If the spiritual process should not be painful, if it has to become a joyful process, one way is devotion. If you are a devotee, confusion is not a problem. But such a thing is not possible if your mind questions everything. If that is so, the next thing is to be able to clearly see what is true and what is not, not from past experiences and conditionings of life but out of a very keen sense of discrimination. If you want to do this, first of all you should have developed a razor-like intellect so that you can cut things clean and see. If you have a blunt knife, you cannot do this. It will mess up everything. It won’t give you a vision of anything.

If you are unwilling to cut up what is familiar and see the basis of why you are inclined towards it, you will not step into the unfamiliar. Unless you begin to see the hollowness of where you are right now, you will not begin to seek something else strongly. If the longing is not strong, you will hang in between forever, in limbo. The longing will not become strong unless we open up our lives, dissect everything, and see what it is — what it is worth, what it is not worth. It is not about making it meaningless. It is not about making it ridiculous. Not glorifying it, not making it filthy, just seeing everything the way it is. If you see everything the way it is, you will see there is no point in stopping in one place, you must move; this will become very clear.
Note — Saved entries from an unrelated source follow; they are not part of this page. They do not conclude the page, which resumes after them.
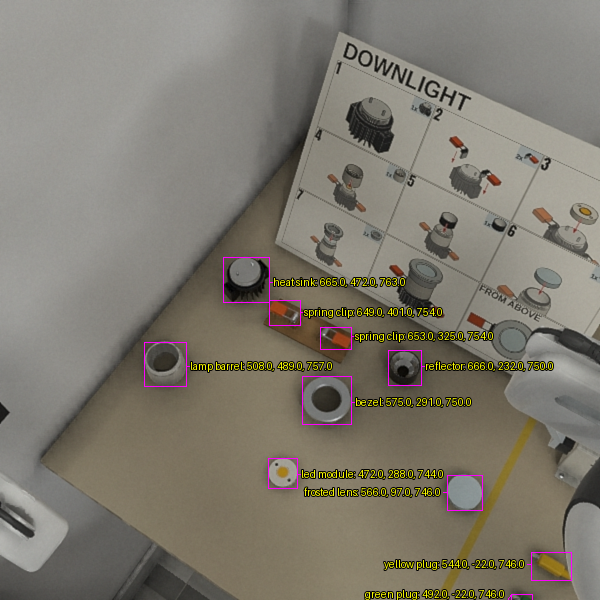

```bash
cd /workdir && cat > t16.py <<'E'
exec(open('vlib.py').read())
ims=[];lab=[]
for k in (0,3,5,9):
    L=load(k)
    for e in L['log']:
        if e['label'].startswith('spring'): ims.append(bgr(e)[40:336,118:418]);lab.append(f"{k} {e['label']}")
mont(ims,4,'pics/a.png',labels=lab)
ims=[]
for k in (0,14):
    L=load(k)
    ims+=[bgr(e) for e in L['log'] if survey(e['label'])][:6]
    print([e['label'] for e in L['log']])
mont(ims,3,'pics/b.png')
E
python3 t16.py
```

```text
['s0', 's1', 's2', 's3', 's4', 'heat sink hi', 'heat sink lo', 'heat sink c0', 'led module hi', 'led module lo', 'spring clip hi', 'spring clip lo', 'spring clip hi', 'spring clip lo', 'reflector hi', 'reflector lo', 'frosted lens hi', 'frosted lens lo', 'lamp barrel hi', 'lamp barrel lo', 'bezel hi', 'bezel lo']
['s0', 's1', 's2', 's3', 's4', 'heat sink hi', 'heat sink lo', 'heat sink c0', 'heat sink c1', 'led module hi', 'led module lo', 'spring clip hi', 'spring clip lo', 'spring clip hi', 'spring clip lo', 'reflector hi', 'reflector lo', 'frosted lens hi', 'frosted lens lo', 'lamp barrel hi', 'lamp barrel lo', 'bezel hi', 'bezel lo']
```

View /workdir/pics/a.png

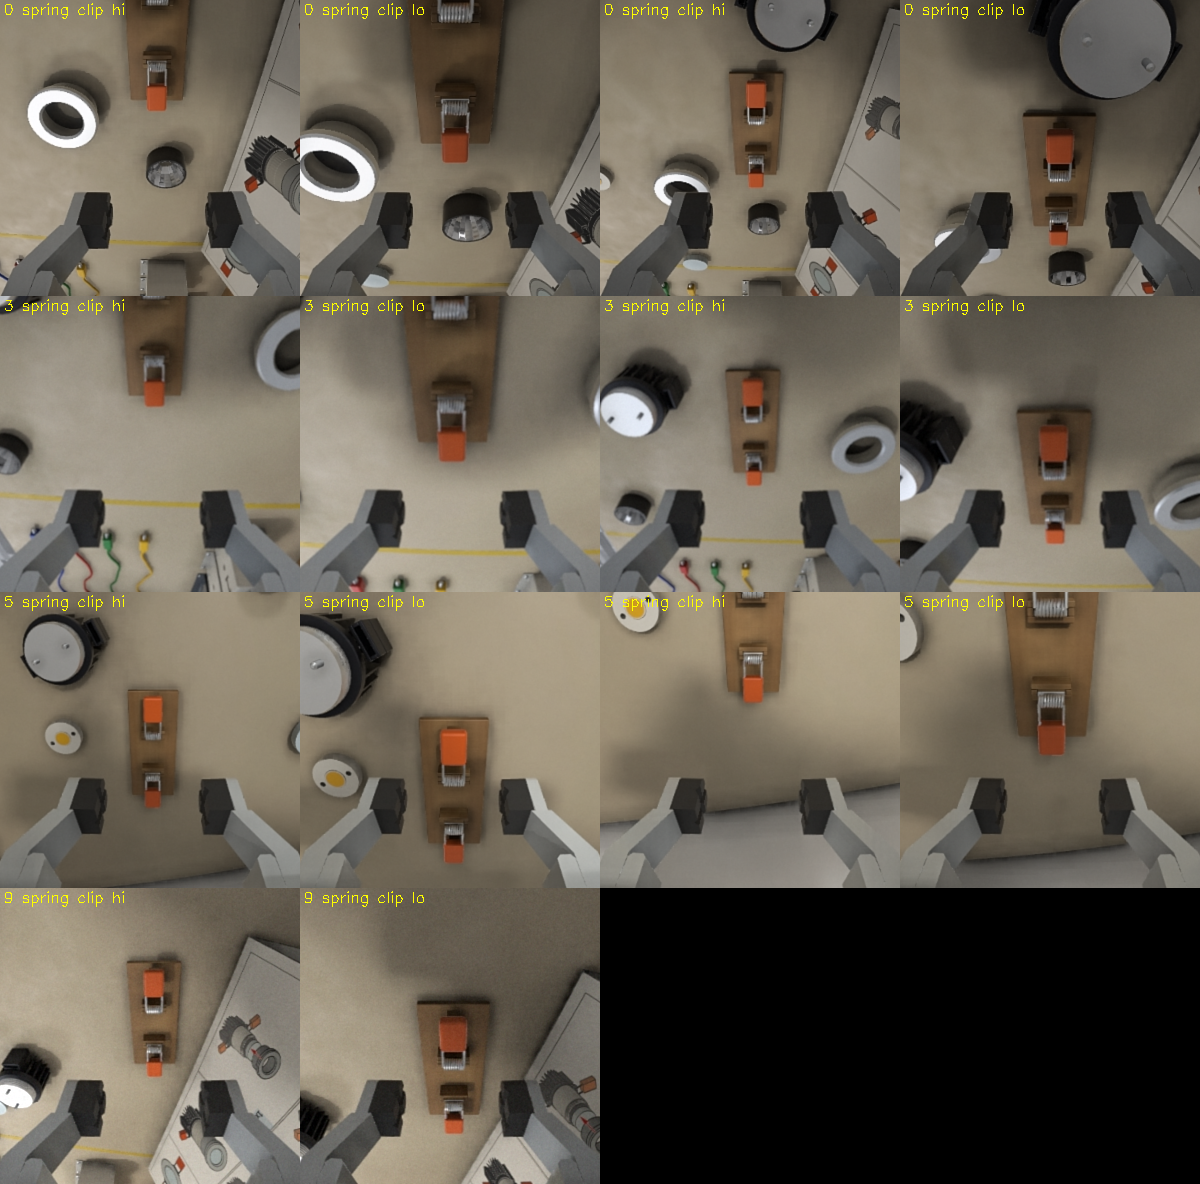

If these two things are not possible, you must give yourself to activity. Simply serve whatever you see as meaningful. Or, the next possibility is, you crank up your energy to such a pitch that your mind says something, your emotions say something else, but your energies are so cranked up it doesn’t matter. Your mind can be wrong, you know that. It has been wrong any number of times and it continues to be wrong, but your life energies cannot be wrong. Your life energies do not know any right and wrong. They know only life and life alone. Whether it is low-pitch or high-pitch is the only question.